Secondo gli uomini dell’ex presidente Saleh (vicini agli houthi), il rinvio è dovuto al mancato rispetto del cessate il fuoco da parte di Riyad. Ma i lealisti di Hadi attaccano: “sono scuse” e assicurano: “il via alle trattative previsto per oggi è posticipato solo di un giorno”
della redazione
Roma, 18 aprile 2016, Nena News – I negoziati di pace in Kuwait tra la coalizione sunnita a guida saudita e i ribelli sciiti houthi che sarebbero dovuti iniziare oggi e che dovrebbero portare alla fine della guerra civile in Yemen iniziano con il piede sbagliato. O meglio, non iniziano affatto. “Non c’è modo di andare in Kuwait se non c’è alcun rispetto del cessate il fuoco” ha protestato stamane un alto dirigente del partito del Congresso generale dell’ex presidente Ali Abdullah Saleh (schierato con i ribelli sciiti houthi). Al momento non si sa ancora quando inizieranno. Due ufficiali yemeniti vicini al governo yemenita (sostenuto da Riyad) hanno detto che le delegazioni arriveranno molto probabilmente domani. “I rappresentanti di Saleh e gli houthi cercano scuse per ritardare il loro arrivo in tempo” hanno detto, non smentendo però la notizia di presunti attacchi della coalizione.
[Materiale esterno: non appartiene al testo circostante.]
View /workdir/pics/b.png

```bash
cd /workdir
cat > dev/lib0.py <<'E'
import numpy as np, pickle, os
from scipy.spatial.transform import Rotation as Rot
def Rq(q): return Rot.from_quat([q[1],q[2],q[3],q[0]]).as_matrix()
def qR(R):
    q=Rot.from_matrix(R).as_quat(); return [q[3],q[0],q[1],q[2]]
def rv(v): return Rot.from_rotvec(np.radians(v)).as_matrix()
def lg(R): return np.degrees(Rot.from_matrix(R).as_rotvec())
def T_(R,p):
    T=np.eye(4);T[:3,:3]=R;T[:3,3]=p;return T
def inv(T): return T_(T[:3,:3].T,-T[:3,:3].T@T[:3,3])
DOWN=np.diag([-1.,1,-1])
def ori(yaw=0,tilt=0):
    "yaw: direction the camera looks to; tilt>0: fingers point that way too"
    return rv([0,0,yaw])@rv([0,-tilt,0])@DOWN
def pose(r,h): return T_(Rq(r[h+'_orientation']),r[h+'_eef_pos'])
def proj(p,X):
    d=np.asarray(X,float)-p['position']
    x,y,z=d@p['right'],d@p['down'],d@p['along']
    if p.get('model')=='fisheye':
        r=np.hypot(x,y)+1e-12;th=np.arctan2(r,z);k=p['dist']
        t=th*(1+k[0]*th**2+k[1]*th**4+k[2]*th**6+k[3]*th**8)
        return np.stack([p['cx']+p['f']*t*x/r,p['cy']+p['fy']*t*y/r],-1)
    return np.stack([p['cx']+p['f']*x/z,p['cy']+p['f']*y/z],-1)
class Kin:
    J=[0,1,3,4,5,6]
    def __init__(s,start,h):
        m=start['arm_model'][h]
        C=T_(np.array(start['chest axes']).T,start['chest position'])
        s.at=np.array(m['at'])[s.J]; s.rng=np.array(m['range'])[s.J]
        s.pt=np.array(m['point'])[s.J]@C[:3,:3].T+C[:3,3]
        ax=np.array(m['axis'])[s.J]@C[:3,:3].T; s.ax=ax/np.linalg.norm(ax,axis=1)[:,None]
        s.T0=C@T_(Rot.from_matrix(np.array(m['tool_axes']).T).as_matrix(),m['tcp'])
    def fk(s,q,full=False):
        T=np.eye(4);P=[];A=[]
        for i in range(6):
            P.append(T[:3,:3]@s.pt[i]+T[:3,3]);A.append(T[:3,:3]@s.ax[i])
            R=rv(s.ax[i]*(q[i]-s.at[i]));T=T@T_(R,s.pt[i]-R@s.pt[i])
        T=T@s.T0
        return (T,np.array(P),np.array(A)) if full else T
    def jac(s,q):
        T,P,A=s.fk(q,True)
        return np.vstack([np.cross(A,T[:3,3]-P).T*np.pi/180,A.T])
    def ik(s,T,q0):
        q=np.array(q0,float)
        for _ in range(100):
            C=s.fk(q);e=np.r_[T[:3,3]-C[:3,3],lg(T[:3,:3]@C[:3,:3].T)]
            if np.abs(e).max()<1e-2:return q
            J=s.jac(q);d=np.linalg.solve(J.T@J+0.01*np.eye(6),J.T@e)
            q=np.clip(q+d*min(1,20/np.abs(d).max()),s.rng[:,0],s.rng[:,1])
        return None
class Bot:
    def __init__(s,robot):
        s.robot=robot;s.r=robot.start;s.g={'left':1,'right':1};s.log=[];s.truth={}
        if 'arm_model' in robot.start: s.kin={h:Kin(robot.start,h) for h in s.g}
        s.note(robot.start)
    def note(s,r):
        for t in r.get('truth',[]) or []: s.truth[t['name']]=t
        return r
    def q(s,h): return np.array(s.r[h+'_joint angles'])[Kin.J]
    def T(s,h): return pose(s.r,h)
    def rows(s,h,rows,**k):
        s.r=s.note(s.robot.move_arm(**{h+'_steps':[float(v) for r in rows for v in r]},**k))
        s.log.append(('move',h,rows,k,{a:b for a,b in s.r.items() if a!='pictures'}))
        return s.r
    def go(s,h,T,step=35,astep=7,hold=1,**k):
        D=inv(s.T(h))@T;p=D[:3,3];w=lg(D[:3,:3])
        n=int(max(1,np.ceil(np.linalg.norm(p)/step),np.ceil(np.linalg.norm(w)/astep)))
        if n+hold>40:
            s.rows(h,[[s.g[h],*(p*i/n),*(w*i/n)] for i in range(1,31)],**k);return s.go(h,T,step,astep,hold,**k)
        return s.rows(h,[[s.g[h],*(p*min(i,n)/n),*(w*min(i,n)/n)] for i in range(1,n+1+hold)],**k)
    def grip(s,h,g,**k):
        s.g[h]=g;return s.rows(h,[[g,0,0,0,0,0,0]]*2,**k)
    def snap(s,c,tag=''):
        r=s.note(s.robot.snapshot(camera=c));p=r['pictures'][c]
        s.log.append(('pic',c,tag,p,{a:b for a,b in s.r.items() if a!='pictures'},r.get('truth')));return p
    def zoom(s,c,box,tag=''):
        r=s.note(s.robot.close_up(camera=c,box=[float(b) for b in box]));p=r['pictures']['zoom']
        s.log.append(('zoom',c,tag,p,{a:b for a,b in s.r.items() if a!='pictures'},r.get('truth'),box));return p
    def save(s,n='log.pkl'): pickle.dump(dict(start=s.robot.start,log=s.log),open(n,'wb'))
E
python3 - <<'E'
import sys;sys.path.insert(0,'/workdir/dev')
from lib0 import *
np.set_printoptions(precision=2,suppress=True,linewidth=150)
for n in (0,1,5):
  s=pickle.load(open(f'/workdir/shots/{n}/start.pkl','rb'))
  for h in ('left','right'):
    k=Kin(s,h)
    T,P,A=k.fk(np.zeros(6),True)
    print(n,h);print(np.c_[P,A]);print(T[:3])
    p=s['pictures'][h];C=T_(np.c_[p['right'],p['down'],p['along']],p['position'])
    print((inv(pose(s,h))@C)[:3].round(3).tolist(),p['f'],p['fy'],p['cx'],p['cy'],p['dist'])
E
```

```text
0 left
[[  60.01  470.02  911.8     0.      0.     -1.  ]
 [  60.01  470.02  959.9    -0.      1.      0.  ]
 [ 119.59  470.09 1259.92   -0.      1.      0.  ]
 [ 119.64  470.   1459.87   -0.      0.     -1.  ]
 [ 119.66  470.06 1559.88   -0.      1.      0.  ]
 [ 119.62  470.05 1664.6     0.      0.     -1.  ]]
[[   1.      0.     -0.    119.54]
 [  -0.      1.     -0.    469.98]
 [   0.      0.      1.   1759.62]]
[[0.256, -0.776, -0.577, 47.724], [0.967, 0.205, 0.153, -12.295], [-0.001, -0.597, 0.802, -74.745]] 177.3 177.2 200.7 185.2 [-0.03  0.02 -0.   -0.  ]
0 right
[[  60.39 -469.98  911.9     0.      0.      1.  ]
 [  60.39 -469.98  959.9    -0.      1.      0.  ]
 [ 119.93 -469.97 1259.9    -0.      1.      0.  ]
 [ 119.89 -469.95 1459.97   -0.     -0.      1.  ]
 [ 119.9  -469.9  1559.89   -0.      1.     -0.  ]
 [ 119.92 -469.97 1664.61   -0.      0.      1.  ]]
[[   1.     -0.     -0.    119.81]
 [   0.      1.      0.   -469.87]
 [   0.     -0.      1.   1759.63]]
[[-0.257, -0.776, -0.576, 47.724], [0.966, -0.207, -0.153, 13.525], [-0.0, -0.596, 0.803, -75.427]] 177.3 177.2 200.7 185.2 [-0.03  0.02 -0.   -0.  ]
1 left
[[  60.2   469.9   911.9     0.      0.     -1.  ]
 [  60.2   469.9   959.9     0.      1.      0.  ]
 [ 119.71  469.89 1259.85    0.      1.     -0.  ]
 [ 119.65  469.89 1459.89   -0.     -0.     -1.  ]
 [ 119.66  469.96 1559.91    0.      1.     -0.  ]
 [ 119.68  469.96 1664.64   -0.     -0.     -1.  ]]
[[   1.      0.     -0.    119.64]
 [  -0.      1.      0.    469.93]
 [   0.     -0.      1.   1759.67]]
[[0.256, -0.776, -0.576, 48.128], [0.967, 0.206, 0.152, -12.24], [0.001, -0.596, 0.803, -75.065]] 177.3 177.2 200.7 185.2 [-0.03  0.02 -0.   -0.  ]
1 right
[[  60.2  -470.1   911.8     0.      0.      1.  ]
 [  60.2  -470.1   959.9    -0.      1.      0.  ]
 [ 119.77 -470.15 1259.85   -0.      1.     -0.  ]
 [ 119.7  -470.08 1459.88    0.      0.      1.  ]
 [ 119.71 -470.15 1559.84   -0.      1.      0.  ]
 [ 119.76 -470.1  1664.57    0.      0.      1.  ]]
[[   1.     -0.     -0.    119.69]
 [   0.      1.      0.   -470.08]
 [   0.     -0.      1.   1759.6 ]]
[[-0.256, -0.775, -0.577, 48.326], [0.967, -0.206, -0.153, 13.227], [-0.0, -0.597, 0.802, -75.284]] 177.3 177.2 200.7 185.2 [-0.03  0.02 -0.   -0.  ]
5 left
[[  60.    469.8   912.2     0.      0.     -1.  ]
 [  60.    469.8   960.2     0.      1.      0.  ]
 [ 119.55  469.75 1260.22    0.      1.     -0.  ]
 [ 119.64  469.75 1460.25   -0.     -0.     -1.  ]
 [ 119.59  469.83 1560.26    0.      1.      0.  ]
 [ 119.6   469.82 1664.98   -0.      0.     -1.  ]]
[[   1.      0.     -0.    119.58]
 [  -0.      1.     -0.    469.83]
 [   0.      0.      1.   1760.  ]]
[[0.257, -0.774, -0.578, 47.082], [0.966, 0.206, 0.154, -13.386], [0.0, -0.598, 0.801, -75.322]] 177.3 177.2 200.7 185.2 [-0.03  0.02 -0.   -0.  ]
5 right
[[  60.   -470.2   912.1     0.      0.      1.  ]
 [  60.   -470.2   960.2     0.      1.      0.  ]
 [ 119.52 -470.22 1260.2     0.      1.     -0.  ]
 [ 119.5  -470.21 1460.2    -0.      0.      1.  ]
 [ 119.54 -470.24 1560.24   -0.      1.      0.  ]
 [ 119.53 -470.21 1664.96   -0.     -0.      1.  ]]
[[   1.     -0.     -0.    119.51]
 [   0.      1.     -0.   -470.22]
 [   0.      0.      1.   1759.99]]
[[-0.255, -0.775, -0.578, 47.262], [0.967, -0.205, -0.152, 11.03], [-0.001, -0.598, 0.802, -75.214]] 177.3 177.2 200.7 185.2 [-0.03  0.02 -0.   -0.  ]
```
Che in Yemen si sia continuato a combattere nonostante “la tregua” lo sanno tutti da tempo. Soprattutto chi continua a vedere i propri cari morire nel silenzio della comunità internazionale. Non diversamente da quanto accade in Siria, anche qui si assiste al fallimento della diplomazia: i precedenti incontri sponsorizzati Onu che hanno avuto luogo a giugno e dicembre si sono conclusi con un nulla di fatto. A pagarne il prezzo è stata soprattutto la popolazione civile: in un anno di conflitto sono state uccise nel Paese 6.200 persone. Di queste, la metà è costituita da civili.
La crisi umanitaria in cui versa lo Yemen è nei numeri. Secondo le stime delle Nazioni Unite, nel 2016, sarebbero stati raggiunti i 2,8 mln di Internal Displaced People (IDP- Profughi interni), il 54% della popolazione (circa 14 mln di persone tra i quali 8 mln di bambini) non avrebbe accesso al servizio sanitario, il tasso di mortalità infantile sarebbe in continua crescita così come il tasso di emigrazione dal Paese verso l’estero e, in particolare, verso il Corno d’Africa.
E la situazione non può che peggiorare visto che i combattimenti e i raid aerei del blocco sunnita continuano in diverse regioni yemenite. Soprattutto nella città del sud-ovest di Taiz e nell’area di Nehm, a est della capitale. In questa situazione di caos è il ramo yemenita di al-Qa’eda in Yemen (Aqap) che ne sta approfittando avanzando minacciosa nel sud est. Lo stato di elevato pericolo che si vive nel Paese quotidianamente è apparso ancora una volta evidente ieri nei pressi di un check point vicino la città meridionale di Aden: qui un attentatore suicida si è fatto saltare in area uccidendo 4 soldati yemeniti. Finora nessun gruppo ha rivendicato l’attacco, ma viste le modalità con cui l’attentato ha avuto luogo e il target (soldati) non è difficile supporre che si sia tratttato di un’azione compiuta da Aqap o dallo Stato Islamico. L’attentato di ieri fa seguito all’autobomba che venerdì è stata fatta esplodere sempre in città vicino alla residenza del ministro degli Esteri. L’attacco non ha causato vittime.
Sabato, invece, un raid della coalizione sunnita ha ucciso cinque qa’edisti nella capitale Zinjibar della provincia di Abyan (nel sud). I bombardamenti hanno avuto militarmente riscontri positivi: venerdì i lealisti del presidente Hadi (uomo di Riyad) hanno espulso i combattenti di al-Qa’eda ad Huta (nei pressi di Aden) arrestando 49 persone sospettate di essere “jihadiste.”